2 April 15 words: James Walker
"Writers are a weird bunch. We are essentially introverts, cloaking ourselves in fonts as a means of communicating with the world"
 
Lure 200 aspiring writers into a room, ply them with free coffee, arm them with a goody bag brimming with wordy goodness, deliver a good cop bad cop routine in your keynote speech so they don’t know whether to be excited or scared, then let them loose on an array of talks, panels and workshops that may just hold the key to that elusive publication contract. Spoiler alert: There is no magic key. But there’s no harm in imagining there is one. Imagination, after all, is the grammar of the writer.
 
Writers are a weird bunch. At heart we are essentially introverts, choosing to cloak ourselves in fonts as a means of communicating with the world.

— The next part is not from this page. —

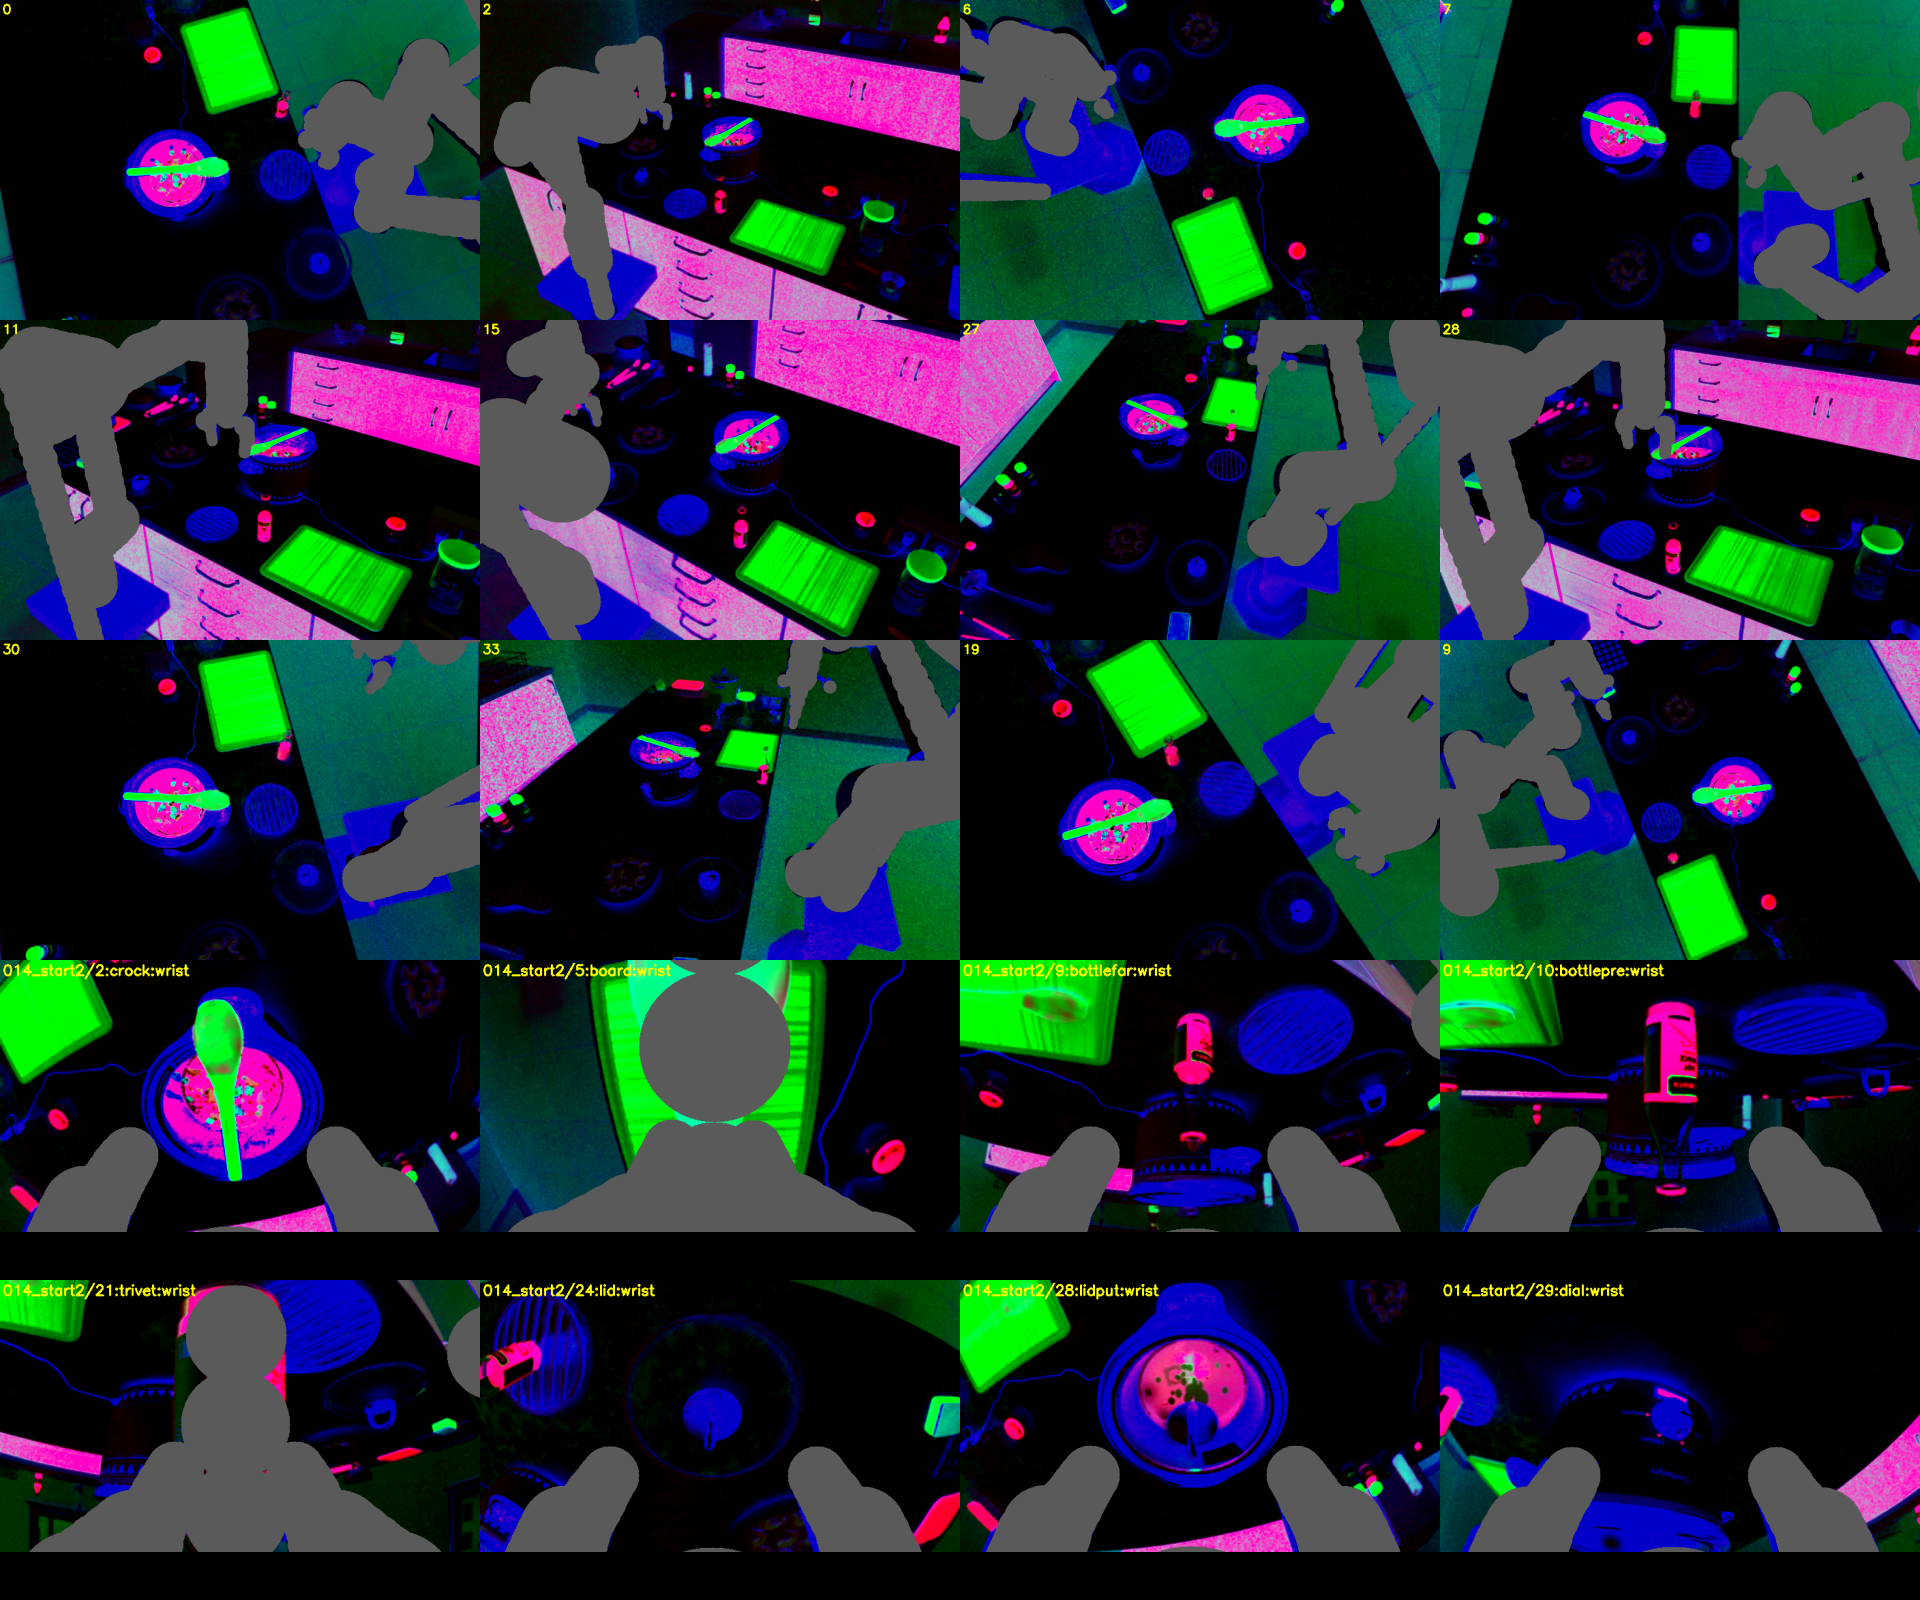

But we somehow manage to drag ourselves along to such events in the hope that our font fetish will reach a broader audience and we might just get paid for it as well. 
 
Writing East Midlands know this and so they scheduled events that touched on the nuts and bolts of publication (agents, synopsis, development planning, self-publishing) specifics (alternative fiction, historical fiction, YA) performance (spoken word, playwriting workshops), community (Academic path, writing communities) and then more topical issues (Freedom to write post Charlie Hebdo, satire).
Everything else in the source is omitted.